After real nice weather last week, colder, wetter weather has returned. But it was a surprise last night upon leaving "the office" downtown around midnight to see SNOW. And boy was it snowing. And such big flakes! It wasn't sticking downtown, but when I got to the top of Sewallcrest it was, and the snow was coming down good. I was hoping and expecting to wake up this morning with snow on the ground.

No such luck. Just damp ground and damp air. But leaving the house around 11:30am it started snowing again, and snowing good. Then the URBAN ADVENTURE LEAGUE SNOW ACTION PLAN went into effect!

I knew that even though the snow wasn't sticking down in the flatlands, it should be in the higher elevations. The first place I decided to check out was Mount Tabor Park, the highest point in SE (elevation around 650 feet). I hopped on the #15-Belmont bus from SE 30th and got off at its highest point, SE 69th and Belmont. Sure enough, there was snow on the ground up here, the elevation around 500 feet. I walked up the big steps to the summit of Tabor, revelling in the rare whiteness all around. There was a good covering on the hill, though not too much. At most there was maybe a couple inches, and some spots under trees had no snow at all. That didn't stop a couple from trying to make a snowman, though. And I was definitely excited to see someone bike up the hill!

I knew if there was a little snow at Mount Tabor, there could be much more in the West Hills, with elevations up to 1000 feet. I got back on the #15 and transferred to the MAX, and then got off at the Washington Park MAX Stop. When I got off the elevator, I was greeted with several inches of snow! It was winter in the West Hills!

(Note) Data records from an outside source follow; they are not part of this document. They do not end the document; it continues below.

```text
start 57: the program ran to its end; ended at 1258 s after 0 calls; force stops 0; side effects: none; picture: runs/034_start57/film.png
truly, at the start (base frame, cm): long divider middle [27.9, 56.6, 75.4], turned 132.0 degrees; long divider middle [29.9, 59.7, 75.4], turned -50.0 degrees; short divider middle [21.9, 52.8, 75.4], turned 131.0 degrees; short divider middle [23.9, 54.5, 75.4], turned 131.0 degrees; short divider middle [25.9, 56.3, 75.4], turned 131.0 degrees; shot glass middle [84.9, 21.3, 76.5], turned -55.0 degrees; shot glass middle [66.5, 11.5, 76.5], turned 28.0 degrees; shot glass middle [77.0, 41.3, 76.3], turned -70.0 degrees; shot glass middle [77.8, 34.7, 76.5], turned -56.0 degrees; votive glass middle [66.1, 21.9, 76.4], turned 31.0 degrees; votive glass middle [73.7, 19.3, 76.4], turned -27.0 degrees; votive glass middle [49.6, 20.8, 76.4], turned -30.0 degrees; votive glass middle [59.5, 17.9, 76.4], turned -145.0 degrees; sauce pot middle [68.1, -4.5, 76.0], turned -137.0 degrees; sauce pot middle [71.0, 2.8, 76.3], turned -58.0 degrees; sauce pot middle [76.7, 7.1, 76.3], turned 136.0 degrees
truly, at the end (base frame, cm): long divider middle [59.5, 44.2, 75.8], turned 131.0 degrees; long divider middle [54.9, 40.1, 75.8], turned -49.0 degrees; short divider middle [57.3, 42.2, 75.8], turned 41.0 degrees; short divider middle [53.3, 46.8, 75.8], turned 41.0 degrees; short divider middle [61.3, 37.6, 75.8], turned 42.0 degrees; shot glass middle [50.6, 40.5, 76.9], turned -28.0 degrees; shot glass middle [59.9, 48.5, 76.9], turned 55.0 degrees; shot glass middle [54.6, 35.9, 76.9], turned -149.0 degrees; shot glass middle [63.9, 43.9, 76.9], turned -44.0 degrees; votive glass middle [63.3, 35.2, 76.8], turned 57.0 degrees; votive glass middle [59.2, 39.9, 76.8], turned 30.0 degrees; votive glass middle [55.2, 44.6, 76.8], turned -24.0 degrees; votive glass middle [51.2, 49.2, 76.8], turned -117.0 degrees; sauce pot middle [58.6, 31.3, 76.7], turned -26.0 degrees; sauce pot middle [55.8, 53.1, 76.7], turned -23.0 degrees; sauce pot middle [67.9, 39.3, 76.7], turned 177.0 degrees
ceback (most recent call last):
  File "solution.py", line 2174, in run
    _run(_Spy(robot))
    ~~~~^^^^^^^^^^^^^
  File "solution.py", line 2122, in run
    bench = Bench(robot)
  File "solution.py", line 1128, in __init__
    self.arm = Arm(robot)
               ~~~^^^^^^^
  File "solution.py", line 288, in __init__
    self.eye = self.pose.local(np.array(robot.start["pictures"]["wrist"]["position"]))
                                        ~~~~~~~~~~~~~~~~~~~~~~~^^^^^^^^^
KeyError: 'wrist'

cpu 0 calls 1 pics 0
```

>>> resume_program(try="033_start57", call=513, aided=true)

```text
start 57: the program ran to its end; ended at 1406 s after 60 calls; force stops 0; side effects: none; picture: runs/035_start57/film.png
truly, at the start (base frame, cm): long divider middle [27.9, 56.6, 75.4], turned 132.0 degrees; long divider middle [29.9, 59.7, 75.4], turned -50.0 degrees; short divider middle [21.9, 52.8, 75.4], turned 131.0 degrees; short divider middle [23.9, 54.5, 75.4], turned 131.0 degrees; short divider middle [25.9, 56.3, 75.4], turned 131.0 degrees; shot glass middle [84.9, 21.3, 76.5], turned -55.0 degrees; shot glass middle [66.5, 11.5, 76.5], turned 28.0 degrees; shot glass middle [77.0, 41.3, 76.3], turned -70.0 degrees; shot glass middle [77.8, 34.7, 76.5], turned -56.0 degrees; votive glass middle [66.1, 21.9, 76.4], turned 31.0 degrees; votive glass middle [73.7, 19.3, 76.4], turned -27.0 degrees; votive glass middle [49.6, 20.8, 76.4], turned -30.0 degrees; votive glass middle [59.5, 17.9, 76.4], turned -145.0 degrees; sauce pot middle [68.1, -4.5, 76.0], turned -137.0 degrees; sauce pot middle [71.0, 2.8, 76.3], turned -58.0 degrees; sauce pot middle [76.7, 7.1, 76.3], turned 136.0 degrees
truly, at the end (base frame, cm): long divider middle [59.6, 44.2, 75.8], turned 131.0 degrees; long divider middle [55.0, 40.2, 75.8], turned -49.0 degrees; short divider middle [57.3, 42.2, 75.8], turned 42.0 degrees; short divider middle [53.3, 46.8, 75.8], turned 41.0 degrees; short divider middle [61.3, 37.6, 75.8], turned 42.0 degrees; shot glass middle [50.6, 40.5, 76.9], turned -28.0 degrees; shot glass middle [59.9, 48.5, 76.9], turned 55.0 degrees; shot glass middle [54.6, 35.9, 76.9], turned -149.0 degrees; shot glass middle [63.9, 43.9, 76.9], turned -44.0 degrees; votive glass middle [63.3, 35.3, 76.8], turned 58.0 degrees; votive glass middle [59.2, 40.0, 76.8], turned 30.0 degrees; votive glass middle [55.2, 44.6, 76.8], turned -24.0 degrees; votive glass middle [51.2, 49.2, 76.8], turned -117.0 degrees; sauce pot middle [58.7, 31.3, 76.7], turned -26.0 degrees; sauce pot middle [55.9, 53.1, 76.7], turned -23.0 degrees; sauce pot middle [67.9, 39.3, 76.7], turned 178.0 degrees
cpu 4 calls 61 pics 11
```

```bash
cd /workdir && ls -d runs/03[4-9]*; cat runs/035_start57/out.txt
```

I walked up towards Hoyt Arboretum hill. At the top of this hill is where Zoobomb congregates before doing a run. It was spectacular: a white field perfect for sledding, about 4-6 inches of snow on the ground, all the trees covered with snow, and a snowman in the distance. On the way up the hill, I ran into high school kids who were playing hooky in order to sled. It looked like so much fun, I wish I had a sled...

The most bizarre sight was found at the Hoyt Arboretum visitor center, where there were a couple of sad looking palm trees covered in snow. Not the climate for them. But all the Douglas Firs, Norway Spruces, and Redwoods looked good with the white powder. I hiked the Redwood, Creek, and Spruce trails, taking in the altered landscape and the quiet hush of a snow covered world. The Creek trail was particularly beautiful, but then I hit an impasse. The bamboo don't really do good with snow on their leaves, so they were all bent over on the trail, blocking me from going further. The further downhill I went, the slushier the snow got, so I turned round and went back to the top.

I was up there for a couple hours until I had my fill. I got back onto the MAX, and when the train got back down into the lowlands, it was a little sunny and no snow to be found. What a drastic transition!

If I can find a sled, I might go up to Washington Park tomorrow...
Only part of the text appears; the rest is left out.